A Phase III Randomised Clinical Trial Comparing Sentinel Node Biopsy With No Retroperitoneal Node Dissection in Apparent Early-Stage Endometrial Cancer
Endometrial cancer (EC) is the most common gynaecological cancer. Current treatment of EC typically includes removal of the uterus and to determine the extent of the disease (removal of fallopian tubes, ovaries \& if required a lymph node dissection (surgical staging)). While lymph node dissection may be valuable to guide the need for adjuvant treatment (chemo or radiotherapy) after surgery, it has been a topic of controversy for the last 30 years. In some patients it causes morbidity, specifically lymphoedema. This recently has been replaced with sentinel node biopsy (SNB). It requires an injection of a dye into the cervix with specific equipment \& surgical dissection of the lymph node in which the dye first becomes visible. Despite this promising proposition \& similar to a lymph node dissection, the value to patients, cost effectiveness \& potential harms (e.g. lymphedema) of SNB compared to no-node dissection in EC has never been established. Aim: determine the value of SNB for patients, the healthcare system and exclude detriment to patients using a randomised approach 1:1. Stage 1 - 444 patients. Stage 2 additional 316 patients. Primary Outcome Stage 1: Proportion of participants returning to usual daily activities at 12 months from surgery using the EQ-5D which will determine when women in both groups can return to their usual activities. Primary Outcome Stage 2: Treatment non-inferiority as evaluated by disease-free survival status at 4.5 years post-surgery, as measured by the time interval between the date of randomisation and date of first recurrence. Confirmation of recurrent disease will be ascertained through clinical assessment, radiological work-up and/or histological results.

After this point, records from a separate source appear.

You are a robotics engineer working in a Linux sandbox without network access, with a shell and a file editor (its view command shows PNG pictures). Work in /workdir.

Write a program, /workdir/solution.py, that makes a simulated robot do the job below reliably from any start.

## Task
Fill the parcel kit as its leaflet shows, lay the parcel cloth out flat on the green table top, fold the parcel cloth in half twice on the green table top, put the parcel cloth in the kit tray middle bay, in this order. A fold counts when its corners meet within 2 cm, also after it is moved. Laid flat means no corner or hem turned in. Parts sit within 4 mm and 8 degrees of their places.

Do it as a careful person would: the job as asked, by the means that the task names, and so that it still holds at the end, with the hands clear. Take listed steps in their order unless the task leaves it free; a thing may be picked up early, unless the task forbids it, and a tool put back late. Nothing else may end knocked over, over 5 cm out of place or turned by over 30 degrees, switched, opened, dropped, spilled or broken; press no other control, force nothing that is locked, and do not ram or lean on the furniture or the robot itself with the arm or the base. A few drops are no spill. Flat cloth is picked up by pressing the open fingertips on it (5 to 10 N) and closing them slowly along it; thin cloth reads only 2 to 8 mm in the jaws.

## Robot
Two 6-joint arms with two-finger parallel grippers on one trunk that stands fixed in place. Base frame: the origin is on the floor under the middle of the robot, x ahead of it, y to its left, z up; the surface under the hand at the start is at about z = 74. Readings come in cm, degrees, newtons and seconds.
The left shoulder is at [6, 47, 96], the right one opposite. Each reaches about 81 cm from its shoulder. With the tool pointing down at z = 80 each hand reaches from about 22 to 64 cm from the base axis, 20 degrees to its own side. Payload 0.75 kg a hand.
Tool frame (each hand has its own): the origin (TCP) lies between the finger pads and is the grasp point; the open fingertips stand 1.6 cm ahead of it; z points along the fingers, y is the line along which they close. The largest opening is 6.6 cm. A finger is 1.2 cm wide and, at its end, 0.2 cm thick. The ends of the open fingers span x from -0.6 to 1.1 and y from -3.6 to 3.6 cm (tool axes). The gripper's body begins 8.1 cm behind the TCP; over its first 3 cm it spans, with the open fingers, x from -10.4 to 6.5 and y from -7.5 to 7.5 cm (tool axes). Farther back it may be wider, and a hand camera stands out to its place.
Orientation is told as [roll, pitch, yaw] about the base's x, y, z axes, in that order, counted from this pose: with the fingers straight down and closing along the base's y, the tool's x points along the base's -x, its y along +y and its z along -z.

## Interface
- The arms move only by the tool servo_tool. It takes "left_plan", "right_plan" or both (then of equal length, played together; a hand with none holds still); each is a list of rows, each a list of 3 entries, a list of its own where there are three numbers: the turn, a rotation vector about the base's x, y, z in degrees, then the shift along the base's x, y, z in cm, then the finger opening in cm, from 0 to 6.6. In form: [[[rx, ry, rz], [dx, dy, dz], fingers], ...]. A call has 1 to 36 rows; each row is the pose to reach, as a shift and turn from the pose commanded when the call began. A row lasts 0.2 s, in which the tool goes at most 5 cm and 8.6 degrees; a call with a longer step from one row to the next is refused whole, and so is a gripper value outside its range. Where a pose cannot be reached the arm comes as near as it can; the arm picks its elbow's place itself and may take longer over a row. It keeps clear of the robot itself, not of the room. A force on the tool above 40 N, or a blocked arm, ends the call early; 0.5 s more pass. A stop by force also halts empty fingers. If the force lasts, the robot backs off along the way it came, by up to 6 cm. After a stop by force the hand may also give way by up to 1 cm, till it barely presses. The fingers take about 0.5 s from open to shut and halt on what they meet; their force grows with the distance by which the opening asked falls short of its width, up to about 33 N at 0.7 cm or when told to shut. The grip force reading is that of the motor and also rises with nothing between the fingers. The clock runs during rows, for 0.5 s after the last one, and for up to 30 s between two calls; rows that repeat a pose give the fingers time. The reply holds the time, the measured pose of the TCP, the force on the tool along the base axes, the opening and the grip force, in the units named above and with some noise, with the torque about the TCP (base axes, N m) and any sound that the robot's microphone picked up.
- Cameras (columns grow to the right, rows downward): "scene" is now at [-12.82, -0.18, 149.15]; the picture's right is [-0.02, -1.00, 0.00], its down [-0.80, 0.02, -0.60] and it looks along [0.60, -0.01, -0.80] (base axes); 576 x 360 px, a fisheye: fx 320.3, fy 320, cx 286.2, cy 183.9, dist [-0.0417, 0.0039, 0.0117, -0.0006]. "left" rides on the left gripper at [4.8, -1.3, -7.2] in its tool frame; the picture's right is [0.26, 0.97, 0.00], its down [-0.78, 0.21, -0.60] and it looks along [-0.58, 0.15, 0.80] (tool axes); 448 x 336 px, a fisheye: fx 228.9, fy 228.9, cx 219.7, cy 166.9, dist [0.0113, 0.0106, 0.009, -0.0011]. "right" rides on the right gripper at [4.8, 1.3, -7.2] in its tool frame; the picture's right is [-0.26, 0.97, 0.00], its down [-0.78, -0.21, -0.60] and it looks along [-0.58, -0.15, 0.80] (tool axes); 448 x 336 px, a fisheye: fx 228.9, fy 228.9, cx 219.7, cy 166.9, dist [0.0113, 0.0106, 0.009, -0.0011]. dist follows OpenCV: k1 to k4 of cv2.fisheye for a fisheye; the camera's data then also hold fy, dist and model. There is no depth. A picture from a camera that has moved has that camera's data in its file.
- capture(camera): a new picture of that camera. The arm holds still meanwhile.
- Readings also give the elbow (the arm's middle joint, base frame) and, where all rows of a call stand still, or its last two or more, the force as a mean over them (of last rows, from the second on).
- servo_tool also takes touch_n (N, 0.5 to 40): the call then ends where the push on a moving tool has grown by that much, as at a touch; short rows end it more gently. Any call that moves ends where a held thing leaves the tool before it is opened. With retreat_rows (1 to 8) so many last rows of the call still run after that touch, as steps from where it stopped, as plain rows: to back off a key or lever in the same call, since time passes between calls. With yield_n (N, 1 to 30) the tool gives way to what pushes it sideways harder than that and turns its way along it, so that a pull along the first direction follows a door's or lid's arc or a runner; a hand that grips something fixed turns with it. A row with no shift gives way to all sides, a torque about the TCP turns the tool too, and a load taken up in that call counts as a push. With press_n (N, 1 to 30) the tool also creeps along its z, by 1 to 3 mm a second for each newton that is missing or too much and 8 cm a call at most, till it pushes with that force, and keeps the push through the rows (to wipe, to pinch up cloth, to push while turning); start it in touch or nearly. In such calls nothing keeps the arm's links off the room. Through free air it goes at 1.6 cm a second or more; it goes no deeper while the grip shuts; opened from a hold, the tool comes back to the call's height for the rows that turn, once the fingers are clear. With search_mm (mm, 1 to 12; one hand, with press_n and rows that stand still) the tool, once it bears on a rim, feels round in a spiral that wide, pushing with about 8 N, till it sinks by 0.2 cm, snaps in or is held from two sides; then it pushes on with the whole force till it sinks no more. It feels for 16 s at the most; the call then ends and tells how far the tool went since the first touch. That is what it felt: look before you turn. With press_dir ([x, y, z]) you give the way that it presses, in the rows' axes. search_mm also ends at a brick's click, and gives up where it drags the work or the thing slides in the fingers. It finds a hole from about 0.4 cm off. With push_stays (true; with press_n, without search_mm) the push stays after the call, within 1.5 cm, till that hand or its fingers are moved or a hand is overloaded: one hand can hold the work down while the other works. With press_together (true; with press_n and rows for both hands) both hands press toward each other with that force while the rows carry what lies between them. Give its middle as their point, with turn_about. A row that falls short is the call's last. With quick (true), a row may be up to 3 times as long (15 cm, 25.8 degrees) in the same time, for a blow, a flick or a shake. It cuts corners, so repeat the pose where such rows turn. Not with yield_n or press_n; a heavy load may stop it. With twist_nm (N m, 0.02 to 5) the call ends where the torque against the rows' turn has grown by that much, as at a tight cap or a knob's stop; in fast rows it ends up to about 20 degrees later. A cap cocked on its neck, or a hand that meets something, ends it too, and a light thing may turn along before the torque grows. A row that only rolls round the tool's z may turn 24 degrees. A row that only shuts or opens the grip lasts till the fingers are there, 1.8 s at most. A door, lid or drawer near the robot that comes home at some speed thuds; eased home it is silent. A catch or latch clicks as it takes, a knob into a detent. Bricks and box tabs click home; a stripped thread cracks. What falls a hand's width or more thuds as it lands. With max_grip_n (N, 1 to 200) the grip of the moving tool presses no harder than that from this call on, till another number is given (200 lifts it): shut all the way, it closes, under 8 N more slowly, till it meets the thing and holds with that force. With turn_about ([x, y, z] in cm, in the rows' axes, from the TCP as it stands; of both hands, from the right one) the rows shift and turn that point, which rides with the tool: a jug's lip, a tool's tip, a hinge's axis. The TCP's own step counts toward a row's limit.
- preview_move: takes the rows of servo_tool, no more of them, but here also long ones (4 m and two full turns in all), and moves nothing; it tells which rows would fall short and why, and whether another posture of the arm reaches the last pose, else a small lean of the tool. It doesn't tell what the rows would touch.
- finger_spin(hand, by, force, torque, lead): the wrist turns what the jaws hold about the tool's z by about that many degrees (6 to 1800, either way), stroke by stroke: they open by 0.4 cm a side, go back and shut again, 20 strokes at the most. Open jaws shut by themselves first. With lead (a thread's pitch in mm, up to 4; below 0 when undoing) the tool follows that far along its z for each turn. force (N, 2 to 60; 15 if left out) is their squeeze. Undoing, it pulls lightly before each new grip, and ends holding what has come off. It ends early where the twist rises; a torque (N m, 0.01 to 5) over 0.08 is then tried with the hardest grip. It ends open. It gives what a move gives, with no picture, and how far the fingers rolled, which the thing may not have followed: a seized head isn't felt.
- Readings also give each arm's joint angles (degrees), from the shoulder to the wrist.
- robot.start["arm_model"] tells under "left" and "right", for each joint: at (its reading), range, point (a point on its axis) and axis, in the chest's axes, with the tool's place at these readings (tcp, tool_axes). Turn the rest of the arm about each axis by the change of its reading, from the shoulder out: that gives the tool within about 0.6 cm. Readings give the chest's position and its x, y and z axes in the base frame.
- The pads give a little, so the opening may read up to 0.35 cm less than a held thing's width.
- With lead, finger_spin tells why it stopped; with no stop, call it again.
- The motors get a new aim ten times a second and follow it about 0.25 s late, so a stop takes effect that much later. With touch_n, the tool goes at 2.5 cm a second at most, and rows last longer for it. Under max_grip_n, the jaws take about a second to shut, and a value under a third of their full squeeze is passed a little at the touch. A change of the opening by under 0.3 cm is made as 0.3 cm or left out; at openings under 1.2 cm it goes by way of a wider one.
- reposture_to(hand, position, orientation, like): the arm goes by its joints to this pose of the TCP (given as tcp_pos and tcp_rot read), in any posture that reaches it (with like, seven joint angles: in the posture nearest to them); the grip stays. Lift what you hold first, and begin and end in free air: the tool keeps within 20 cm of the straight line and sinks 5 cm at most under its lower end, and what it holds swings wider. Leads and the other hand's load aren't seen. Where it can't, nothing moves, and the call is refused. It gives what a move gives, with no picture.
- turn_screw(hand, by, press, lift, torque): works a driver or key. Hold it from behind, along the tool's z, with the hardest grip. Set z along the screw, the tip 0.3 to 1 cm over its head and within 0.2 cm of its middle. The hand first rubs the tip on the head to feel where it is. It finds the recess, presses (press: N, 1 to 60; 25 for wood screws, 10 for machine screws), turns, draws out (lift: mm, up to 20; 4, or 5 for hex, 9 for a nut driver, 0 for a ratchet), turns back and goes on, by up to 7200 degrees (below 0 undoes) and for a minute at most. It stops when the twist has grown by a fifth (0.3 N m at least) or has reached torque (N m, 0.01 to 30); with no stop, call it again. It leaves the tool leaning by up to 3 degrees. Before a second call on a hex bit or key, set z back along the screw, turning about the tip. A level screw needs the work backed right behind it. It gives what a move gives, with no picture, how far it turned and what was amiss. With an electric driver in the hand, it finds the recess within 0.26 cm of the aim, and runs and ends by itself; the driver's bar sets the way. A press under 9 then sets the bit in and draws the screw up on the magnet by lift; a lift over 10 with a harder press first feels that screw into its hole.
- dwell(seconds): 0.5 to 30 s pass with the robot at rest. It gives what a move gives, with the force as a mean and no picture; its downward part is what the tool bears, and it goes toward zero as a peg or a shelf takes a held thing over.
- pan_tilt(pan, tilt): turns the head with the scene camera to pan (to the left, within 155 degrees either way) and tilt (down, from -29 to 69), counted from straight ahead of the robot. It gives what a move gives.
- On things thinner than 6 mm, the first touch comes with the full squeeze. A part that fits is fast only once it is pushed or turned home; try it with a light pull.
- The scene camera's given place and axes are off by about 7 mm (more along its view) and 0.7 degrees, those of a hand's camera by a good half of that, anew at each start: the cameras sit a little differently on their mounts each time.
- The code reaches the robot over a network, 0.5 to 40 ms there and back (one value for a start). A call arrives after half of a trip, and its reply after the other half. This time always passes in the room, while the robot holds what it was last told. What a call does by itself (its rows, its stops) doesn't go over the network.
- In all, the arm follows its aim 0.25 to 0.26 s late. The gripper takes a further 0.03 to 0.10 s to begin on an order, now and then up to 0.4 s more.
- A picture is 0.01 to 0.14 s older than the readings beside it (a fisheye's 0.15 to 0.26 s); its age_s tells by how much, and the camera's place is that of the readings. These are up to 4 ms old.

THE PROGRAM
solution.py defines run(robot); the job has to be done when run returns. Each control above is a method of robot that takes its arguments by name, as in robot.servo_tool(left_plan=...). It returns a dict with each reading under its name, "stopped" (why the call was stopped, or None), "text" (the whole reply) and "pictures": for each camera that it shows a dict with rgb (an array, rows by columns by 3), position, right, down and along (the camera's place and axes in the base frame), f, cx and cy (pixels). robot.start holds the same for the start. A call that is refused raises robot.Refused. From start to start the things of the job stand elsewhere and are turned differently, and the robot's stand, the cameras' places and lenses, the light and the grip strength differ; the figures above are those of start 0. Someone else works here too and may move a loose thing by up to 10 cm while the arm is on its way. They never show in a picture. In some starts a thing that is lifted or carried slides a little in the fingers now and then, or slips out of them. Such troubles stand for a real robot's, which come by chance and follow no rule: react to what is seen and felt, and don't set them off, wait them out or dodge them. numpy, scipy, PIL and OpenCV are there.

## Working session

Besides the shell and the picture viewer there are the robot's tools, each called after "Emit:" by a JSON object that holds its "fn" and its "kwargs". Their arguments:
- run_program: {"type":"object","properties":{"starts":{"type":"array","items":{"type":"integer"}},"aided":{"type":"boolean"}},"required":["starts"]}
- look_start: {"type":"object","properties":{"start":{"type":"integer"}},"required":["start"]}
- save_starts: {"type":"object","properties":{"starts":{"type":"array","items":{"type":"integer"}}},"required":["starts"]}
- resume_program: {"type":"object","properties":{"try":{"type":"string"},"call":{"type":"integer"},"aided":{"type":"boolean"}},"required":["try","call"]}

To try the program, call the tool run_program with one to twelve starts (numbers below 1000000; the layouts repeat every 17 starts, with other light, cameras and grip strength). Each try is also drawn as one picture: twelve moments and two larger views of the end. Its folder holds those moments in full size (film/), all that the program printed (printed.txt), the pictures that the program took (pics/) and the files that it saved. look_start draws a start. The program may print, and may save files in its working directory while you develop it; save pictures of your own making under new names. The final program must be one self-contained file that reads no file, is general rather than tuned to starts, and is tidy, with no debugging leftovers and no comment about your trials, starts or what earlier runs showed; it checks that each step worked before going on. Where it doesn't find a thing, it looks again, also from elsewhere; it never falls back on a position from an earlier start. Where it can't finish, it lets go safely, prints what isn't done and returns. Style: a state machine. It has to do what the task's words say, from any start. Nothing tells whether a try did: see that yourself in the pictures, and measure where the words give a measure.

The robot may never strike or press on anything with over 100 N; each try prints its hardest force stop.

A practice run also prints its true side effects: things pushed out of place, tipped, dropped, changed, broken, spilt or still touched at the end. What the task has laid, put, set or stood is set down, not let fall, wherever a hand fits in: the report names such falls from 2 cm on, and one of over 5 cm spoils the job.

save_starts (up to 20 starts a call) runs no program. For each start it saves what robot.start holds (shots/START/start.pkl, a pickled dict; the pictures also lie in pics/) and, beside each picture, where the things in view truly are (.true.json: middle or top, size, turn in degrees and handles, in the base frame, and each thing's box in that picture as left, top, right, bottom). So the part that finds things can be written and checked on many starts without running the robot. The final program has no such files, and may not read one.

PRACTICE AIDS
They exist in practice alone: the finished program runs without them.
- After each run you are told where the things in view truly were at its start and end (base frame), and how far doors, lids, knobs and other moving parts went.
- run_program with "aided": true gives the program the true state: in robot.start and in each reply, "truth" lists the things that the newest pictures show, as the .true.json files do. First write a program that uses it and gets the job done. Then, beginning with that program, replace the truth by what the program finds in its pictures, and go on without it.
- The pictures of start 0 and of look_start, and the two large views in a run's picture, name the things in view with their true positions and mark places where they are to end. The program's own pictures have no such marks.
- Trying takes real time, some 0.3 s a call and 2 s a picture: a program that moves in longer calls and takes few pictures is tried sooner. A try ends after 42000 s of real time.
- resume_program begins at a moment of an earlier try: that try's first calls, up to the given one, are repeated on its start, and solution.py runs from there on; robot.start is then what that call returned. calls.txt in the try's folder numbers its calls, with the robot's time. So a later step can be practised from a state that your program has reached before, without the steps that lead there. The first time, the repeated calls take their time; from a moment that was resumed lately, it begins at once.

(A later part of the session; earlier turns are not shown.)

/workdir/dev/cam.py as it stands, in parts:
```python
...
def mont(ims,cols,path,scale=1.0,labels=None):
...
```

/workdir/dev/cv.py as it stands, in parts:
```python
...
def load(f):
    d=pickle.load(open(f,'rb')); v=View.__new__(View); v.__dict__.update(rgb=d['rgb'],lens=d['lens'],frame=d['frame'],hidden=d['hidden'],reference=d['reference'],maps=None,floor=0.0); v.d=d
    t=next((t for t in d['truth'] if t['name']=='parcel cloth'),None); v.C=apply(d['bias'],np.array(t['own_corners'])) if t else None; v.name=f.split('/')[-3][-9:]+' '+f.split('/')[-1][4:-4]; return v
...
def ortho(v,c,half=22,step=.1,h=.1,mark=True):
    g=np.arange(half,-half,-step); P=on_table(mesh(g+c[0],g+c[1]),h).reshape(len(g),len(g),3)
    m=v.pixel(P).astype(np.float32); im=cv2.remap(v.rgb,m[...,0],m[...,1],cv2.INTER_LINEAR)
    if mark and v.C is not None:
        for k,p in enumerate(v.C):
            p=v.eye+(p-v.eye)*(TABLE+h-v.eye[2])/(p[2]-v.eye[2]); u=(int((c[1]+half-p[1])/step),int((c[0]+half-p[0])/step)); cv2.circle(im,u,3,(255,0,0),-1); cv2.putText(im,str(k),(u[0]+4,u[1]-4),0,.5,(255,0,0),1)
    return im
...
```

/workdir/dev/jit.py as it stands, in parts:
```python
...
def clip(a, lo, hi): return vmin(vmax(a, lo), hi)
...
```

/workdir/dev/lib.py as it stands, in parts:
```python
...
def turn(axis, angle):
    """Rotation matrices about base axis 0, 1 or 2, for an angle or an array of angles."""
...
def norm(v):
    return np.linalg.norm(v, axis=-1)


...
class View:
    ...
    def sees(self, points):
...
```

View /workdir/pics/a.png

• Females, over 18 years, with histologically confirmed primary epithelial cancer of the endometrium of any cell type or uterine carcinosarcoma (mixed malignant mullerian tumour);
• Clinically stage I disease (disease confined to body of uterus);
• Eastern Cooperative Oncology Group (ECOG) performance status of 0 or 1;
• Signed written informed consent;
• Participant must meet criteria for a laparoscopic or robotic surgical approach as determined by the treating physician (e.g. suitable for TH BSO, ability to tolerate Trendelenberg positioning)
• All available clinical evidence (physical examination findings, or medical imaging such as CT, MRI or ultrasound) demonstrates no evidence of extrauterine disease
• Myometrial Invasion on MRI of not more than 50%. (Only if participant is \<45yo, has ONLY Grade 1 EAC and wishes to retain their ovaries).
• Negative (serum or urine) pregnancy test ≤ 30 days of surgery in pre-menopausal women and women \< 2 years after the onset of menopause.